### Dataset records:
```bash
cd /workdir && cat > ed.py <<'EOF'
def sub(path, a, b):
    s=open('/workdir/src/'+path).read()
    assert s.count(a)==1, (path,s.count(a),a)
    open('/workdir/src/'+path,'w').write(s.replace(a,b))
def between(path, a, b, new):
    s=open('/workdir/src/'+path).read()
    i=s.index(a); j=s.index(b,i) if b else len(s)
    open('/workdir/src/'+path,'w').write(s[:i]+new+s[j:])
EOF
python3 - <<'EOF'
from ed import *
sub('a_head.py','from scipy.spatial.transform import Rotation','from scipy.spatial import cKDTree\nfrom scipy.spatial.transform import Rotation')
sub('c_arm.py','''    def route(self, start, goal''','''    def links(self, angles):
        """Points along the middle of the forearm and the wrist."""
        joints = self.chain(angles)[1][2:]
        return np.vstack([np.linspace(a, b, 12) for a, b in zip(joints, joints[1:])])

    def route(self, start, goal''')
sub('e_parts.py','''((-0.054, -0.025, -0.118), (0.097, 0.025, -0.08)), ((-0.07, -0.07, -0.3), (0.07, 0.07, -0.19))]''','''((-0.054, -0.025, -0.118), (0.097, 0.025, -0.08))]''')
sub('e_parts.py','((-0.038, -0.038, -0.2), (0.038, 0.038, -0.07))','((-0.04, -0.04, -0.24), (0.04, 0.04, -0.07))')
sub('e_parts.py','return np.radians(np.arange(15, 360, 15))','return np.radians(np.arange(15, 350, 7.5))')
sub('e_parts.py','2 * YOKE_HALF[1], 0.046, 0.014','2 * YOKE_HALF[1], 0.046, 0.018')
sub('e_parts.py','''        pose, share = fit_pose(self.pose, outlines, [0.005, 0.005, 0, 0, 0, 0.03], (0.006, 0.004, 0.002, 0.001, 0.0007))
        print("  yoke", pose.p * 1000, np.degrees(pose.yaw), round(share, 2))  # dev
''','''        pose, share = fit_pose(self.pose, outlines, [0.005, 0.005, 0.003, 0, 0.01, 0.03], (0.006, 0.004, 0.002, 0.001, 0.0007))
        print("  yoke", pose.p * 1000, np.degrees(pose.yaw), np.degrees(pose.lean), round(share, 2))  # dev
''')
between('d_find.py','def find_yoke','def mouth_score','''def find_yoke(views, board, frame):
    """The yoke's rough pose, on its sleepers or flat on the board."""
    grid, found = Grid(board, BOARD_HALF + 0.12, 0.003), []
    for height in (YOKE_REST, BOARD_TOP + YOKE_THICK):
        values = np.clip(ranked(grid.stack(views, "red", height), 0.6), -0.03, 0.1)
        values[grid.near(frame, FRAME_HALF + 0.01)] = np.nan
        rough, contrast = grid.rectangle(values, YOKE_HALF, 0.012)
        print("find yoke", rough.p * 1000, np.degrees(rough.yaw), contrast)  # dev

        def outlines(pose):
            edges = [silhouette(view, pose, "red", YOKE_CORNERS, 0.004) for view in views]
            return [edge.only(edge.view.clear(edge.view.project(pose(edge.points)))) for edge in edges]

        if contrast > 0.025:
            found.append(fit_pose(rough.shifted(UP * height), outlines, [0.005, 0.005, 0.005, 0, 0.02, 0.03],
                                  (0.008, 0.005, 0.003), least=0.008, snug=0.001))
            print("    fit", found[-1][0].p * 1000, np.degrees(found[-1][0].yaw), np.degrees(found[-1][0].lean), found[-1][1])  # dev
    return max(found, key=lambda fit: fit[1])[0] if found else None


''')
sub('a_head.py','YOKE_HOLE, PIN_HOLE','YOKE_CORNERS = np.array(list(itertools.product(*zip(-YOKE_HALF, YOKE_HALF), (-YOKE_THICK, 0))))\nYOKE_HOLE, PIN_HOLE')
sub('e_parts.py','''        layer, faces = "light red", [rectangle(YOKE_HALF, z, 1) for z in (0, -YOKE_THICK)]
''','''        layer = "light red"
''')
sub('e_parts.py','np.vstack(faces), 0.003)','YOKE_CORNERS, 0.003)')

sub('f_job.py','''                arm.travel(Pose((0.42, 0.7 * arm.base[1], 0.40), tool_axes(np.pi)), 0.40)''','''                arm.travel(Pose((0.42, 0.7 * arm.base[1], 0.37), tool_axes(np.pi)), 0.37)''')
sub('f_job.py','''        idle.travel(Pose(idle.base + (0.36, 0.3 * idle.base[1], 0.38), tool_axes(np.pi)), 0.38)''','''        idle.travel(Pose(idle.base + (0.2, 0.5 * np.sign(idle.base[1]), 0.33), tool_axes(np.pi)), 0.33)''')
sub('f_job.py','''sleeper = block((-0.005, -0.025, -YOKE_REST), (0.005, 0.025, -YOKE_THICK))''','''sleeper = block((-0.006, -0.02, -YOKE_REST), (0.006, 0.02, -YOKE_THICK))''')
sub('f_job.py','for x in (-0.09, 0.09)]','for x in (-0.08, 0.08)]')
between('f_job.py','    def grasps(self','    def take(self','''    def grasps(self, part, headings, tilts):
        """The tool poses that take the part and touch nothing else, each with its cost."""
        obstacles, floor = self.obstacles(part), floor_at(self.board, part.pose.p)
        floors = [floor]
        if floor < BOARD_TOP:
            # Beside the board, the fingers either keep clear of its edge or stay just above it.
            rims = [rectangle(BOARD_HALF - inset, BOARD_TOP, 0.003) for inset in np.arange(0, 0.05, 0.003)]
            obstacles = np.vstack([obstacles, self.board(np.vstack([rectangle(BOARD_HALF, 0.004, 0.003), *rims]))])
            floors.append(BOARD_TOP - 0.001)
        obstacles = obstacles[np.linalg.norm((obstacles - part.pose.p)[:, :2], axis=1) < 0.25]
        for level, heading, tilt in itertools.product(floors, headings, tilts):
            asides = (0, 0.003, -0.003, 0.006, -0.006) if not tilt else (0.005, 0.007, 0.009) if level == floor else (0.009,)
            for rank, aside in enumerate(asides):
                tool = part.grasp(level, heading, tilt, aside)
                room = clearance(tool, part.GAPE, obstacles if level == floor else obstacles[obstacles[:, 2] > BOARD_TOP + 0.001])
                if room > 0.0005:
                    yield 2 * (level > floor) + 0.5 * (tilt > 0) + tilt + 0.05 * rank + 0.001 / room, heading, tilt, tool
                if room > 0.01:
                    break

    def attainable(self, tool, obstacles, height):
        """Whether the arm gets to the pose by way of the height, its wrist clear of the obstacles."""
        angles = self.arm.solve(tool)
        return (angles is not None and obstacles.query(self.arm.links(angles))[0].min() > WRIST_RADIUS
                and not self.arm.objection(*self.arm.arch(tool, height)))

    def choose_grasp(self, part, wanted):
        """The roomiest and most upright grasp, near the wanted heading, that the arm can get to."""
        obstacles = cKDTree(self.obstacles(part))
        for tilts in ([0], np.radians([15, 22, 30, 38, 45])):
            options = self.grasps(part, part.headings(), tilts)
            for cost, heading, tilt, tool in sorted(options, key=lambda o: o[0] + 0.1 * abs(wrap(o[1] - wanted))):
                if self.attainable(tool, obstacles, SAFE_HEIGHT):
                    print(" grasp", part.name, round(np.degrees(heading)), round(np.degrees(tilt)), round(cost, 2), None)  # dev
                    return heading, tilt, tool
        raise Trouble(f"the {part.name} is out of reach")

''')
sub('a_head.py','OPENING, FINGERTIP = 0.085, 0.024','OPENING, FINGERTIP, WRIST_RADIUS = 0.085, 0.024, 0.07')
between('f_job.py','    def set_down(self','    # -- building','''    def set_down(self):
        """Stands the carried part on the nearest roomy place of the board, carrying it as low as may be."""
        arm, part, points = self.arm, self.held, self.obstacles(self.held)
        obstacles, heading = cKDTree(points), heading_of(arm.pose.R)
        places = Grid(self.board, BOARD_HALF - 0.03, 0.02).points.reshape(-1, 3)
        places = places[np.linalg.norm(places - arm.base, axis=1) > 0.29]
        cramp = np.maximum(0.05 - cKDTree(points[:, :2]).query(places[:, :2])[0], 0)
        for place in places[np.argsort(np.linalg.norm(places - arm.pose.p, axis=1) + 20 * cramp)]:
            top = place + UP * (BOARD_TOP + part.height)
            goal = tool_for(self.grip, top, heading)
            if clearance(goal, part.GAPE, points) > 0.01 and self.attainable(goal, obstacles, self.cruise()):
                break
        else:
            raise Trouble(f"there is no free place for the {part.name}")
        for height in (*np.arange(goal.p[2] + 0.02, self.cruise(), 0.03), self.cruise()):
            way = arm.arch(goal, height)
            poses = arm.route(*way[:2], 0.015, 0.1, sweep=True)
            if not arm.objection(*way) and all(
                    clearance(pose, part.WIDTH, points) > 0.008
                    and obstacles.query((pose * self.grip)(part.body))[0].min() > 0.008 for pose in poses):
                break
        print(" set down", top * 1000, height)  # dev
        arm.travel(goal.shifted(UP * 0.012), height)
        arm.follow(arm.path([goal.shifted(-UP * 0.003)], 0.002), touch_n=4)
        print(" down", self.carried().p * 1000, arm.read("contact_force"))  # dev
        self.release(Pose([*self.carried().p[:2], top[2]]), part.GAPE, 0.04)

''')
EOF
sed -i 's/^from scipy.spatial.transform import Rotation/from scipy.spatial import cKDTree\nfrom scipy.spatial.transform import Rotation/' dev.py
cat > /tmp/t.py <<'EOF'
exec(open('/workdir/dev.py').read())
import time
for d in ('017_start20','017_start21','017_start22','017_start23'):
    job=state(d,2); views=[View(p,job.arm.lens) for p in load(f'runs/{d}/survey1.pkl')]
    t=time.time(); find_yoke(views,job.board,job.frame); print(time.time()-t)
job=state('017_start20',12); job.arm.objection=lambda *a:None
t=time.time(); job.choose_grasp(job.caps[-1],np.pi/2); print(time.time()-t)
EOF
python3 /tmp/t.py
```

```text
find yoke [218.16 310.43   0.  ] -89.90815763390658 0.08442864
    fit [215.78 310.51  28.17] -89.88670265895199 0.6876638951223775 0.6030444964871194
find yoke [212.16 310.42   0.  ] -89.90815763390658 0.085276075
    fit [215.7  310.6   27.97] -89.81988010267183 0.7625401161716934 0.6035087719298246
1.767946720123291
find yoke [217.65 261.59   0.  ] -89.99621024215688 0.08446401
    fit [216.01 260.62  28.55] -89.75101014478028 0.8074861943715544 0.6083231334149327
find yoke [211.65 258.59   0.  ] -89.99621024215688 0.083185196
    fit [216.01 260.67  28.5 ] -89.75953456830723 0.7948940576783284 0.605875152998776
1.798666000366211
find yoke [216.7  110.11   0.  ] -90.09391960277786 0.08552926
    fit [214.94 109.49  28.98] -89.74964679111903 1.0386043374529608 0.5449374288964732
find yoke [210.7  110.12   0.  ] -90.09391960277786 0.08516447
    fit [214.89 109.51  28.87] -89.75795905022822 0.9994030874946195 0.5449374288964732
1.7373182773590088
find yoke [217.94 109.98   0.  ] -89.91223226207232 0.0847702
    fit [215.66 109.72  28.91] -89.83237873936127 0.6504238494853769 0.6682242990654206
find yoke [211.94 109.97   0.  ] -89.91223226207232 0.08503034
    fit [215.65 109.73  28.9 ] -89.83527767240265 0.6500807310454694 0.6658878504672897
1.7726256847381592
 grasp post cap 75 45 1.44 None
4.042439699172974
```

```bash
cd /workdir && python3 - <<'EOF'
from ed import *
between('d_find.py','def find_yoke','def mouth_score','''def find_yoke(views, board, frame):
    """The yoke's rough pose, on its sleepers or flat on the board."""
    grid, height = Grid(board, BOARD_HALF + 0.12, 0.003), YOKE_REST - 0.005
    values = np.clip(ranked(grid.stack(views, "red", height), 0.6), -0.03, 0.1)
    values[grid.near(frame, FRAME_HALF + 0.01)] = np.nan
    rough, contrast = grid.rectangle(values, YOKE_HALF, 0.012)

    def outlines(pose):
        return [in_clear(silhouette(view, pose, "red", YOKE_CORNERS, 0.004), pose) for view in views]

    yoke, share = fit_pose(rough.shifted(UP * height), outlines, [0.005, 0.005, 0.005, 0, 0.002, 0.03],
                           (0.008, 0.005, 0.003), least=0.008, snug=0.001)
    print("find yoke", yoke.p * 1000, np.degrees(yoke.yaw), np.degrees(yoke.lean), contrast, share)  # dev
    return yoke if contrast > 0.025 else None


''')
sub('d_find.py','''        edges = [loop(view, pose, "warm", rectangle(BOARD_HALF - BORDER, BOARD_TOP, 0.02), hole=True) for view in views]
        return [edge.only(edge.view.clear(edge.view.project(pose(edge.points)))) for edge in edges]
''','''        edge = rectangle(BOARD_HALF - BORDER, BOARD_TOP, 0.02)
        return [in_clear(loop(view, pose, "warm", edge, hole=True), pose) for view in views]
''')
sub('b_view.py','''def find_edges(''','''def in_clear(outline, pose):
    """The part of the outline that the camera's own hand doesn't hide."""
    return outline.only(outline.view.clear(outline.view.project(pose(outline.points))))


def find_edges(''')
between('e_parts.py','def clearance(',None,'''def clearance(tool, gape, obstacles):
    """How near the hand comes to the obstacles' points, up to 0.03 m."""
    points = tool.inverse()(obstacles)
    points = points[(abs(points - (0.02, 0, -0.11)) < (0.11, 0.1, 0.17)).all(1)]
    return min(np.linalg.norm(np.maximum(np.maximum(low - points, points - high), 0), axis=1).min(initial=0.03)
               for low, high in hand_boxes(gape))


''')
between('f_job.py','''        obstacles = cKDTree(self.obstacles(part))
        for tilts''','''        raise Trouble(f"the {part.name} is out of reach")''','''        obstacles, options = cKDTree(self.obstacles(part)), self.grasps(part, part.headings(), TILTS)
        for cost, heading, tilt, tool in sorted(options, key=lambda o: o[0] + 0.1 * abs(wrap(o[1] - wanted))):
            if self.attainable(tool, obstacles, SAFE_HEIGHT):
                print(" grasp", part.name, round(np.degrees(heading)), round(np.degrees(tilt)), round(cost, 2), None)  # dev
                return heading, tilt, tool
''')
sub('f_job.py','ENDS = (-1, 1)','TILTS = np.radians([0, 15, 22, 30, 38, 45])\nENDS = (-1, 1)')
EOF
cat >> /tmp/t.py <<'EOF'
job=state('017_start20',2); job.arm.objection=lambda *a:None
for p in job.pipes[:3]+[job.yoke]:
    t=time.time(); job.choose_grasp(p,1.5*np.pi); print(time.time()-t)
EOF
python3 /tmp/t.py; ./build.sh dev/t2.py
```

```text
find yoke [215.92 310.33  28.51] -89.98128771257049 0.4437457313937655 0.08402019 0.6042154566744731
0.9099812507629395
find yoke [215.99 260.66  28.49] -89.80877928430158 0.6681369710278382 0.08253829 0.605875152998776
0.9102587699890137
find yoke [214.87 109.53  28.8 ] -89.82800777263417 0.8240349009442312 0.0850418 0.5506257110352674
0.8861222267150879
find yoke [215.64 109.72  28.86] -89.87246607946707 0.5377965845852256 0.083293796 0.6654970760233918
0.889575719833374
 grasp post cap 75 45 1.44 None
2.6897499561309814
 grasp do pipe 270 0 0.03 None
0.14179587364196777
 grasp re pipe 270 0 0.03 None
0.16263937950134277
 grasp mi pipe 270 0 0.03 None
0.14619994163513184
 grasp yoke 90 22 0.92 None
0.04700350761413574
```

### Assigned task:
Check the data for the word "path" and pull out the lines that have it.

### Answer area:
def sub(path, a, b):
    s=open('/workdir/src/'+path).read()
    assert s.count(a)==1, (path,s.count(a),a)
    open('/workdir/src/'+path,'w').write(s.replace(a,b))
def between(path, a, b, new):
    s=open('/workdir/src/'+path).read()
    open('/workdir/src/'+path,'w').write(s[:i]+new+s[j:])
        arm.follow(arm.path([goal.shifted(-UP * 0.003)], 0.002), touch_n=4)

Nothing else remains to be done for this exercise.